In the late 1980s, I flashed my first LED, writing a short program in PICmicro Assembler. But perhaps after all these years, I must have forgotten the satisfaction of seeing the LED flash for the first time.
Maybe I raised the bar a little too much, but it could be a good topic for discussion.
@AndreaGalizia Yes agree, we need "hello world", I'm powered up and operational and "HELLO WORLD" I am doing what many people want to do these days and communicate. I don't think it replaces the blinking LED but it certainly is the next greeting... Love this for the ESP32, I can blink LED's, find my WiFi, but totally stuck connecting to it! Would be great to have something functional and then analyse the code and work backwards to understanding.
Seen this on Twitter, my my what a storm. But hey it's a community and I'm glad that DesignSpark allows us to express our thoughts on such things. BTW I'm for both, but I see the point Andrea was making, also I'm sure more people have now read the article due to the twitter fallout.

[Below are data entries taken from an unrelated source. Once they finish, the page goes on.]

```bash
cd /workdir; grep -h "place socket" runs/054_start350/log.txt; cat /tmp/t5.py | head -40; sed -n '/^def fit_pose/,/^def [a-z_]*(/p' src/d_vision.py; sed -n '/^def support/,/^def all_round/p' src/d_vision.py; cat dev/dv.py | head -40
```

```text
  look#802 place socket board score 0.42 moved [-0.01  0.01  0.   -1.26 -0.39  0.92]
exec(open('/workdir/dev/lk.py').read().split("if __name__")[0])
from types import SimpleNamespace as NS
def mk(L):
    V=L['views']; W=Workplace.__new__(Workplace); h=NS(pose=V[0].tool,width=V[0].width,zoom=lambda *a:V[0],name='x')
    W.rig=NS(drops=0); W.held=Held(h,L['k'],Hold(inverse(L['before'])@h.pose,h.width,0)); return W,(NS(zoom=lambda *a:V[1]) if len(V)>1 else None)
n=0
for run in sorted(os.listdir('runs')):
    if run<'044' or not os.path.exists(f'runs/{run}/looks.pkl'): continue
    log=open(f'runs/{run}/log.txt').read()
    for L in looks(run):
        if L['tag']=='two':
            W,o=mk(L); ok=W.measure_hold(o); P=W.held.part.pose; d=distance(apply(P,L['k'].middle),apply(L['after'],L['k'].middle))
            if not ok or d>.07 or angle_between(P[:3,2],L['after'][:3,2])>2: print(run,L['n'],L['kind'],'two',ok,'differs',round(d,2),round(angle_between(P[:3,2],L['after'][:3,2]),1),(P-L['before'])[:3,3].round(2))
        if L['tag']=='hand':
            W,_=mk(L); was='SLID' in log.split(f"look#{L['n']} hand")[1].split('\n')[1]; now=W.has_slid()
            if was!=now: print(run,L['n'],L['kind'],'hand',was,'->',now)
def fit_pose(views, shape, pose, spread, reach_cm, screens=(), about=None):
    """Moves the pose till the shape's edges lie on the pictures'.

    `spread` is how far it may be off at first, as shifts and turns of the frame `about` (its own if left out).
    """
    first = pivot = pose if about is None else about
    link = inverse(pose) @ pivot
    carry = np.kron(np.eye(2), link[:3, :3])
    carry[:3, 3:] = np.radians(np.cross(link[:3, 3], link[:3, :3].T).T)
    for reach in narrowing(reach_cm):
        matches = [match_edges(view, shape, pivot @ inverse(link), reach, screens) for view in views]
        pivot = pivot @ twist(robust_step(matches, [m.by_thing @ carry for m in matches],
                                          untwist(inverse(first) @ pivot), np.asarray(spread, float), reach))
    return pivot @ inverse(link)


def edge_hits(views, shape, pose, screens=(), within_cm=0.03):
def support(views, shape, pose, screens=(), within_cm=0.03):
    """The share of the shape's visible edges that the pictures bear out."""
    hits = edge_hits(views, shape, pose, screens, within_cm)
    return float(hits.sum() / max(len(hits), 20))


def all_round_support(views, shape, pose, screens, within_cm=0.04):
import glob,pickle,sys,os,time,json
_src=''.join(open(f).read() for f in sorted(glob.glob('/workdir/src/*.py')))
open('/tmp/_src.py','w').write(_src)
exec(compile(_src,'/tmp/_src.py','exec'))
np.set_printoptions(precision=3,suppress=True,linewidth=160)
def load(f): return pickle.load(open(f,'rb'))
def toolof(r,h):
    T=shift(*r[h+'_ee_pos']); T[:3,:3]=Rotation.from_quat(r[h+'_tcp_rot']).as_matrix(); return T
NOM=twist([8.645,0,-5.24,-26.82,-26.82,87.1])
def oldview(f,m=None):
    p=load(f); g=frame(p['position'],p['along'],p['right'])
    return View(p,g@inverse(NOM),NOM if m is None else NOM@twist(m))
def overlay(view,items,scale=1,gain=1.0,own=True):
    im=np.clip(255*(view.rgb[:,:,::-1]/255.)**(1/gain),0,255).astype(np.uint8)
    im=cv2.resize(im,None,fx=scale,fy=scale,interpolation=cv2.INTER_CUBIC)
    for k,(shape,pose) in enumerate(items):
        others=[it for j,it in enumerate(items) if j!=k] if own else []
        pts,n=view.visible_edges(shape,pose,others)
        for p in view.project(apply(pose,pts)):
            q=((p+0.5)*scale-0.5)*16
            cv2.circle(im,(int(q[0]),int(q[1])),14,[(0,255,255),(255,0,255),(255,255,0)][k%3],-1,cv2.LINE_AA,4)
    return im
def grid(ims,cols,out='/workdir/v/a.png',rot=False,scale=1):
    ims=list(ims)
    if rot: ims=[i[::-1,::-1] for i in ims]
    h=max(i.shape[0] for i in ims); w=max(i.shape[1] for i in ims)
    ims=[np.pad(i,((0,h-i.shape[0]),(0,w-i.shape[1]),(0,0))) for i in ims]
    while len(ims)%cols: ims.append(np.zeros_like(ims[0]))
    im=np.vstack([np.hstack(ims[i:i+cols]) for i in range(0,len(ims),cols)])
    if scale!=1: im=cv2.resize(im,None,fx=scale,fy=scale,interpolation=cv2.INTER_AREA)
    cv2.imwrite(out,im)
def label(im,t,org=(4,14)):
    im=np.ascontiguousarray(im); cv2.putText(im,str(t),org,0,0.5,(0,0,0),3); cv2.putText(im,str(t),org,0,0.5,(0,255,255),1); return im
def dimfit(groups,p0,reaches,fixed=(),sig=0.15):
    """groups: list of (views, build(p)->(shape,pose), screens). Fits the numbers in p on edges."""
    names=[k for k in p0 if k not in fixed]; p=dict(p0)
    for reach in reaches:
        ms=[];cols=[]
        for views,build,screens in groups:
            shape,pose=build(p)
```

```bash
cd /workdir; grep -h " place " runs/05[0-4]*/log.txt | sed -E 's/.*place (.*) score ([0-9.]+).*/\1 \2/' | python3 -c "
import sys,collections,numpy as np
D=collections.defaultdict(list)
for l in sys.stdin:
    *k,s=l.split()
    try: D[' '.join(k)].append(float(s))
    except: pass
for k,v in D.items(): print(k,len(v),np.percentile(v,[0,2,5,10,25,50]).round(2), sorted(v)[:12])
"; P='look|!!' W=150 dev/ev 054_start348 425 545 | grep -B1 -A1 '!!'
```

I must echo the sentiments of the Twitterati: the blinking LED does not need to be retired as the first "Hello World" indicator for programming. For everyone who finds them self in a beginning class or who is curious about what we have come to call "Physical Computing", the blinking LED is the most powerful indicator of "I made something happen!". In the classes I have taught, and with the young and not-so-young I have coached, your Python program would have been more than simply impenetrable, it would have been utterly unapproachable. While I agree that Python is a fantastic learning tool and allows near instant gratification (the success of CircuitPython speaks for itself), the first "Hello World" can't be in the cloud (today and in the near future). It has to be immediate and visible and not require a connection to the Internet. In my experience, one of the best ways to empower new learners is with a few quick successes as they climb the hill of complexity. I have started with a simple breadboard, some resistors and flicker LEDs and gotten amazement and excitement when the damn things just lit up. With that success in their pocket, we quickly moved on to making a single LED blink. Once the students get over the shock of making a simple program work, we can move on to wiring several LEDs and making them fill the world with glowy goodness. Once we are past that, we can take those willing to make the gear change to a different language on to Python and the Internet. But Python and the TCP stack is the sixth or seventh step, not the first.